Thursday, May 30, 2024

Community joins forces for Cuba Street clean-up

Around 40 community members came together yesterday to give Wellington’s beloved Cuba Street a clean-up before the busy festive season kicks off.

Wellington City Council says 30 kilograms of rubbish was collected, gardens were tidied, and the bins, playground and other street furniture were given a good wash.

The community clean-up was organised by the Council as part of the wider work under the Pōneke Promise – working towards a safe, vibrant and welcoming central city.

Council staff, Mayor Tory Whanau, Councillors, and members from local businesses including Iko Iko, rolled up their sleeves alongside teams from Greater Wellington Region Council, DCM, Wellington NZ, Wellington Police, Sustainability Trust, Hāpai Ake (our Local Hosts) and the Inner-City Residents Association.

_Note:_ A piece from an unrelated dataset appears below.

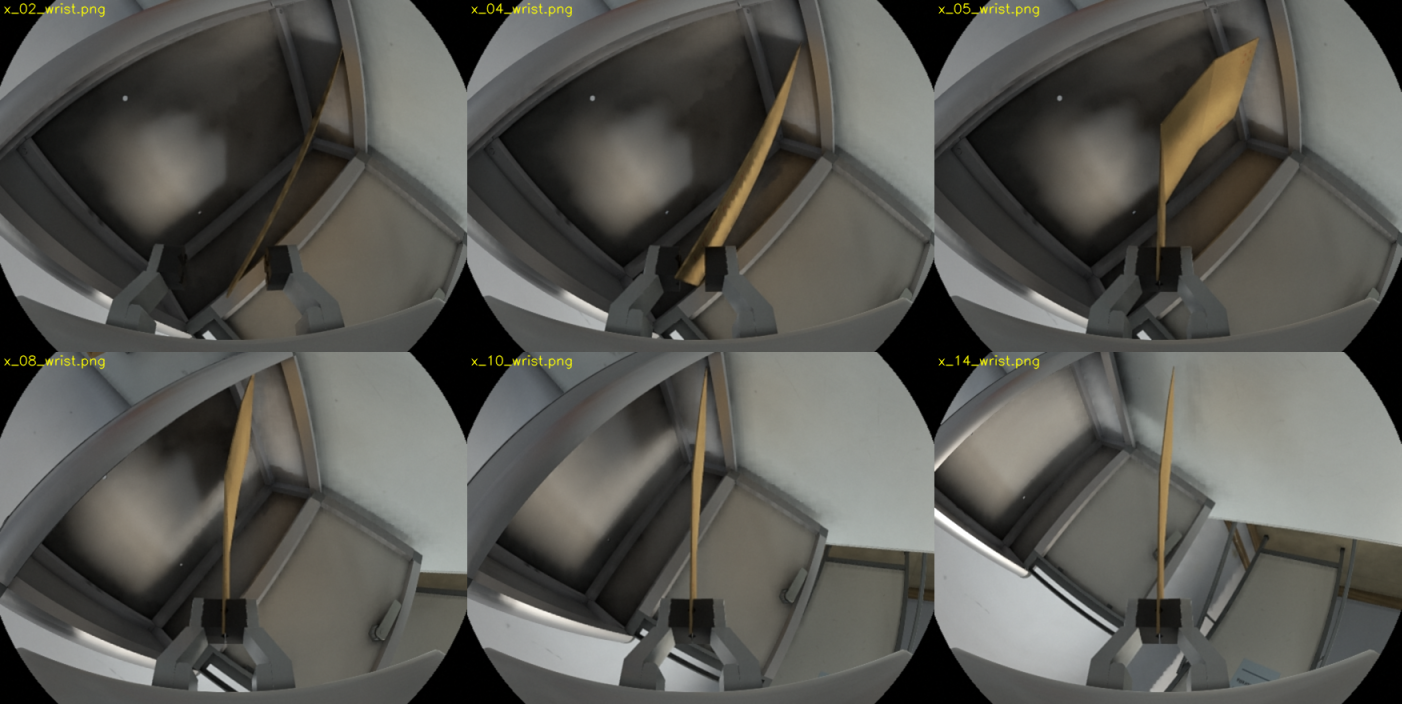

A young woman with dark curly hair and wearing a high-vis yellow vest, smiling as she crouches beside a red post, which she scrubs with a bucket of soapy water.
Volunteers from the community rolled up their sleeves to help make Cuba Street sparkle.

Central City Manager, Prak Sritharan says the amazing community effort ensures the street looks fresh ahead of the busy festive season.

“Cuba Street is such a unique, vibrant, and iconic part of the city, celebrated for its heritage, creativity, and hospitality. We felt it deserved some TLC as we move into its busiest time of the year.”

Surrounding businesses and the passionate Cuba Street community said they were keen for the elements that make Cuba Street quirky and unique to be retained.

“We were mindful of old posters and bill stickers as they are all part of the Cuba Street character. We wanted to get rid of the gunge, not grunge!”

A young woman smiling while wearing a pink high-vis vest, as she scrubs a red plastic slide.
Pōneke Promise Project Manager Clara Breitenmoser gets stuck in.

The Cuba Street clean up builds on the success of the Courtenay Place clean up in June, recognising the opportunity to give focus to particular parts of the city ahead of key periods of activity.

“While the Council has a team of street cleaners who service the city daily, community clean-ups help build pride and commitment to the inner city as a neighbourhood, as well as making a visible improvement to the street,” says Prak.

“We’ve seen how enthusiastic members of the public are to show up for the central city and they were keen to be part of future events.

“A huge thank you to all the volunteers, community groups, and local businesses who joined our staff to help make this happen.”

A group with guitars singing.
Members from DCM performed a waiata in Cuba Mall before the clean-up kicked off.